4. Never new() an automatic object just for the hell of it. That's
what auto is for.
5. If a massive structure is required, built it using containers.
Containers are lovely.
I will give you a concrete example:
In one of my EXE's, I have a data structure which you would call a
multi-rooted tree. The tree is associative, so I can look up a
node-pair in the tree based on List<> of elements. The elements in the
list successively help to locate the pair based on the left-hand
element of each pair. The type of the LHE of a pair is the same as
the type of an element of the List<>. The structure is templated so
that all types are polymorphic at compile time. In my current system,
the RHE of a node in the tree is itself a *massive* data structure
containing no less than 4 associative sets, 2 associative list, a
hybrid structure that is essentially a List<String,
Red_Black::Associative_Set<String, List<String> ...."'. This RHE also
contains Integers that can be 400 digits long, as well as primitives
for cryptography, time-related objects, etc.

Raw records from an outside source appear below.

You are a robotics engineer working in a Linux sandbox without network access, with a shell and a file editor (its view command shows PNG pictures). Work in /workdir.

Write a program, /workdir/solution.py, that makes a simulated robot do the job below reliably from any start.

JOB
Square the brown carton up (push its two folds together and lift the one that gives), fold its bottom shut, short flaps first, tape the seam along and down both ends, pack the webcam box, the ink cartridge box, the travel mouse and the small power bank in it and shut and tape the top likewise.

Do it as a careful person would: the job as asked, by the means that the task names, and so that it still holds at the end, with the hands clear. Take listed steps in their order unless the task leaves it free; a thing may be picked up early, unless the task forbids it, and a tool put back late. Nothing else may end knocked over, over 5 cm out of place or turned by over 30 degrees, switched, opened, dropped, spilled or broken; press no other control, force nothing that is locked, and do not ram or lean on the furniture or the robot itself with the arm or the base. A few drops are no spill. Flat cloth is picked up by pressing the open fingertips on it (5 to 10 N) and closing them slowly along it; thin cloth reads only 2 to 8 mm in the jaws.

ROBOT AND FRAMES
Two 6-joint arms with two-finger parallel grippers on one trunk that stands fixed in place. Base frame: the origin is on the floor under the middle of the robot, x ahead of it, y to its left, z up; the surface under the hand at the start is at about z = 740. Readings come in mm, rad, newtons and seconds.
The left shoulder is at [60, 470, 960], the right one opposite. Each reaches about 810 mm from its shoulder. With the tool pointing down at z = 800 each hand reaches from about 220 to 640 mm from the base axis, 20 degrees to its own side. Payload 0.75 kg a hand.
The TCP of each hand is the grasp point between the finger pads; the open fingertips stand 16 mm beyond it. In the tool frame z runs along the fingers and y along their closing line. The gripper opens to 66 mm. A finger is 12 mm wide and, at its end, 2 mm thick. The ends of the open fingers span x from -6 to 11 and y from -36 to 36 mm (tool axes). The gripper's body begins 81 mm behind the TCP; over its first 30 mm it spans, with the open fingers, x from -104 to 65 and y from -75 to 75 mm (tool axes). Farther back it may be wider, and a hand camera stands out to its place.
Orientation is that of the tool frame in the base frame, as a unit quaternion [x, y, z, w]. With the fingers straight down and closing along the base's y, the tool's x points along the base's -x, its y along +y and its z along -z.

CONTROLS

If someone were to ask me if this massive thing would ever leak memory,
I'd say "no" before they could finish the sentence. How do I know? I
know because the system has been structure in a way that memory leakage
is impossible. The worst that can happen is an exception could be
thrown for lack of memory for call to new().
But that's not the fun part. What makes this fun is that this massive
structure is one of more than 25, in the same program, with up to 30
hreads at once, all with locking and unlocking on structures, seeking
to various elements, doing database I/O as well as over network I/O.
There are maybe 225 .cpp files , and the number of lines of code that
contains a new() or a delete is less than 15, probably more like 10.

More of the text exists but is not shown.